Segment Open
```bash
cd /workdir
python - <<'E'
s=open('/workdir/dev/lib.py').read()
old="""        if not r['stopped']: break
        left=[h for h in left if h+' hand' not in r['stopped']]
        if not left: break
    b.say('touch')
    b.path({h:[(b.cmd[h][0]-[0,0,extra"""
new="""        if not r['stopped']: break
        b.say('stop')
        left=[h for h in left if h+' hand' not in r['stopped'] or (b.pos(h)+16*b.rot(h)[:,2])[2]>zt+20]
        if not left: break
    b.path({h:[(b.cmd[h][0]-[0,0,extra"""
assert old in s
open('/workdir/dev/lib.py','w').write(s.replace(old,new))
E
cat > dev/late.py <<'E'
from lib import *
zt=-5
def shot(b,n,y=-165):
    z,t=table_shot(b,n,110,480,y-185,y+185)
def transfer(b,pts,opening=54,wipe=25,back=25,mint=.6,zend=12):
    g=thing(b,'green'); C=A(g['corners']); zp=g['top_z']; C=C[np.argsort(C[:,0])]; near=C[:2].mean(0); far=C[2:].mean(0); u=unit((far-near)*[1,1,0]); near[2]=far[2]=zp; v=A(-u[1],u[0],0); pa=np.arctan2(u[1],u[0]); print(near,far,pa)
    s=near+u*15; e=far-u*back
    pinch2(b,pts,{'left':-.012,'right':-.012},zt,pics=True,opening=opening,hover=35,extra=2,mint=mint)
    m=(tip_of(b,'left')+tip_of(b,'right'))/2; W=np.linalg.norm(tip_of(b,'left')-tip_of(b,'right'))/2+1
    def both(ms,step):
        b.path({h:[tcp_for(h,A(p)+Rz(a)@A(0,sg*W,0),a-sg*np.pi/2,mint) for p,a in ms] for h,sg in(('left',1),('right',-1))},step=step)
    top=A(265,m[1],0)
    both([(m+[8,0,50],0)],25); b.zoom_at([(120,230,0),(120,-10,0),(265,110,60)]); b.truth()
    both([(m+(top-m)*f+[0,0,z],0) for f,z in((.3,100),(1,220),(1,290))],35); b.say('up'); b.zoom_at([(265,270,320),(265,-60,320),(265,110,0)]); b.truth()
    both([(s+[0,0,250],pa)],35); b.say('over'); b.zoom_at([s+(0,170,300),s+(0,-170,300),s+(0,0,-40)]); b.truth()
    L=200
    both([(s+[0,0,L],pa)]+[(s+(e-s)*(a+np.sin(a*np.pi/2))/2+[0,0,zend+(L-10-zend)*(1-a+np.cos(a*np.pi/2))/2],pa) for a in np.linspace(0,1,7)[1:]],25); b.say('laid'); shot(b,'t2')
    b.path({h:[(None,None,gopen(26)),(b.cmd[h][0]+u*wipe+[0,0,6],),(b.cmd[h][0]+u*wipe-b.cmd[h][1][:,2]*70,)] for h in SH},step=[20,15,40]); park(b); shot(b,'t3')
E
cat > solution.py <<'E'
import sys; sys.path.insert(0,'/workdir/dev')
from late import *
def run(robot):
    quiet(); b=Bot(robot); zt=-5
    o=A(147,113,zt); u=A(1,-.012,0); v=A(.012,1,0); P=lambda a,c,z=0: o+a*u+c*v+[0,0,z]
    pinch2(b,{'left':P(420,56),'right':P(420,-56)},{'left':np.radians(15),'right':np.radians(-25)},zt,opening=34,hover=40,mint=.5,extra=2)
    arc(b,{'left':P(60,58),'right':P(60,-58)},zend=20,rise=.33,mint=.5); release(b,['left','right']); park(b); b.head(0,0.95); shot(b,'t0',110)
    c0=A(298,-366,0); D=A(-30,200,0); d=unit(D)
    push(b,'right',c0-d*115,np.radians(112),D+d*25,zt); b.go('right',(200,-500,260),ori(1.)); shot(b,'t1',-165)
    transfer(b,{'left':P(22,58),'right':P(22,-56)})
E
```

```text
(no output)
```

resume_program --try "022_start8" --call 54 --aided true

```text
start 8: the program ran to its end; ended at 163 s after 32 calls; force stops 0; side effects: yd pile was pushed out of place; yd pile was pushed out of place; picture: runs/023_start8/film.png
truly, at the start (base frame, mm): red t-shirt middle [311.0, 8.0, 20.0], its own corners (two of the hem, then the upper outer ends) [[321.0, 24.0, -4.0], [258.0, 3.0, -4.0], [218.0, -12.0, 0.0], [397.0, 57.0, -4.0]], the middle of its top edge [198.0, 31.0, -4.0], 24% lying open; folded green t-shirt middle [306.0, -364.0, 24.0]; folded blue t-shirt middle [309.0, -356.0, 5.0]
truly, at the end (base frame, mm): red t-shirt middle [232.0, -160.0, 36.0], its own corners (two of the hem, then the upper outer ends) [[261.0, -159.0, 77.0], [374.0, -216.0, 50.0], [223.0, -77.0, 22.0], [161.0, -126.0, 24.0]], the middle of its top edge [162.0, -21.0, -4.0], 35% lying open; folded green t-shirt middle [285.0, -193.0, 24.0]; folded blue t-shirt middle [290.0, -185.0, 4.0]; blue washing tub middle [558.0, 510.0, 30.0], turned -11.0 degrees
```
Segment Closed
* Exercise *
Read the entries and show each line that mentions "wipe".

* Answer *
def transfer(b,pts,opening=54,wipe=25,back=25,mint=.6,zend=12):
    b.path({h:[(None,None,gopen(26)),(b.cmd[h][0]+u*wipe+[0,0,6],),(b.cmd[h][0]+u*wipe-b.cmd[h][1][:,2]*70,)] for h in SH},step=[20,15,40]); park(b); shot(b,'t3')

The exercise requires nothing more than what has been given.